4.   Property and Equipment

           Property and equipment consists of the following:



                                                        June 30, 2003        March 31, 2003
                                                        -------------        --------------
                                                                      
         Furniture and leasehold improvements          $      236,250       $       236,250
         Equipment and software                             1,131,665             1,131,665
                                                        -------------        --------------
              Total property and equipment                  1,367,915             1,367,915
         Less accumulated depreciation                     (1,080,263)           (1,043,421)
                                                        -------------        --------------
              Net property and equipment               $      287,652       $       324,494
                                                        =============        ==============


5.   Inventory

         Inventory consists primarily of parts associated with servicing
         maintenance contracts and, to a lesser degree, third-party computer
         hardware and third-party software products which are typically awaiting
         transfer to a customer, and is stated at the lower of cost (first-in,
         first-out) or market.

6.   Long Term Debt

         In December 2000, the Company signed a $5 million note, converting
         approximately $5 million of its accounts payable, with 10% interest and
         an initial due date of April 2, 2002. The note is secured by a pledge
         to the note holder of substantially all of the Company's assets. In
         August 2002, the Company renegotiated the terms of the note. The
         current note bears interest at 6% and is due in April 2004, with the
         option of the maker to extend the maturity date to April 2005. The
         balance of the current promissory note at June 30, 2003 is $6,337,686
         with approximately $749,132 accrued interest at June 30, 2003. The
         current note requires the Company to make monthly payments of 40% of
         its available operating profits each month. This note further requires
         that the Company direct 50% of any future sums received by, committed
         to, or invested in the Company as an additional equity capital
         infusion, towards repayment of the unpaid balance of this note. In
         August 2002, the Company further amended the note to add weekly
         payments of $1,000.

7.   Earnings Per Share

         FASB Statement of Financial Accounting Standards No. 128, "Earnings Per
         Share" ("SFAS 128") provides for the calculation of Basic and Diluted
         earnings per share. Basic earnings per share includes no dilution and
         is computed by dividing income available to common shareholders by the
         weighted average number of common shares outstanding for the period.
         Diluted earnings per share reflects the potential dilution of
         securities that could share in the earnings of the entity. For the
         three month periods ended June 30, 2003 and June 30, 2002, potential
         common stock, consisting of stock options, warrants and convertible
         preferred stock totaling 2,537,523 and 2,713,723, respectively, are
         excluded from the computation of diluted earnings per share because
         they are antidilutive.

8.   Stock-Based Compensation

         The Company accounts for employee stock options or similar equity
         instruments in accordance with Statement of Financial Accounting
         Standards (SFAS) No. 123, "Accounting for Stock-Based Compensation"
         (SFAS No. 123). SFAS No. 123 defines a fair-value-based method of
         accounting for employee stock options or similar equity instruments.
         This statement gives entities a choice to recognize employee related
         compensation expense by adopting the new fair-value method or to
         measure compensation using the intrinsic value method under Accounting
         Principles Board (APB) Opinion No. 25 "Accounting for Stock Issued to
         Employees", the former standard. If the former standard for measurement
         is elected, SFAS No. 123 requires supplemental disclosure to show the
         effect of using fair value measurement criteria.
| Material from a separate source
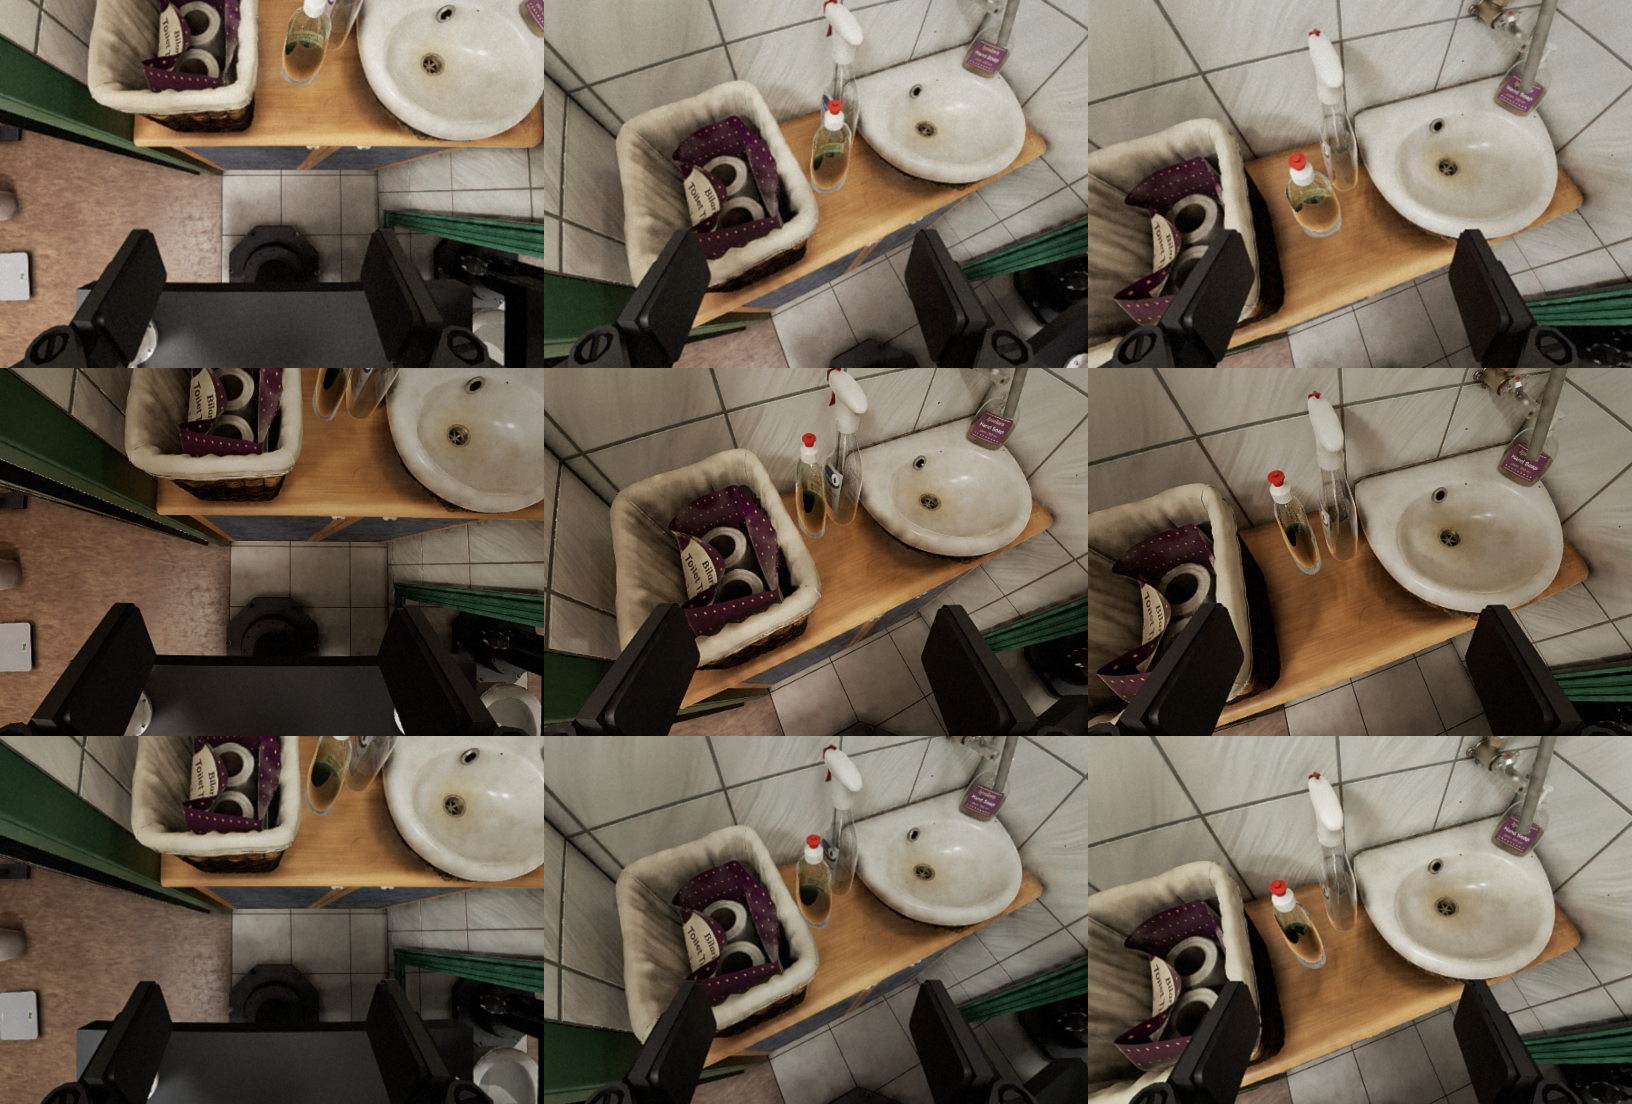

                                       7


         The Company has elected to account for its stock-based compensation
         plans under APB No. 25 and has therefore recognized no compensation
         expense in the accompanying consolidated financial statements for
         stock-based awards granted as the option price for all options grants
         exceeded the fair value of the Company's common stock on the date of
         grant.

         If the Company had accounted for its stock-based compensation plans
         using a fair value based method of accounting, the Company's net loss
         and loss per common and common share equivalent would have been as
         follows:



                                                                                    Quarter           Quarter
                                                                                     Ended             Ended
                                                                                   06/30/2003        06/30/2002
                                                                                  -------------     -------------

                                                                                             
         Net loss available to common stockholders, as reported                 $      (45,188 )   $    (430,385 )
         Deduct: Total stock-based compensation expense determined under
         fair value based method for all awards, net of related tax effects            (13,000 )         (10,927 )
         Pro forma net loss available to common stockholders                           (58,188 )        (441,312 )
         Net loss per share (basic and diluted), as reported                              (.01 )           (0.06 )
         Net loss per share (basic and diluted), pro forma                                (.01 )           (0.06 )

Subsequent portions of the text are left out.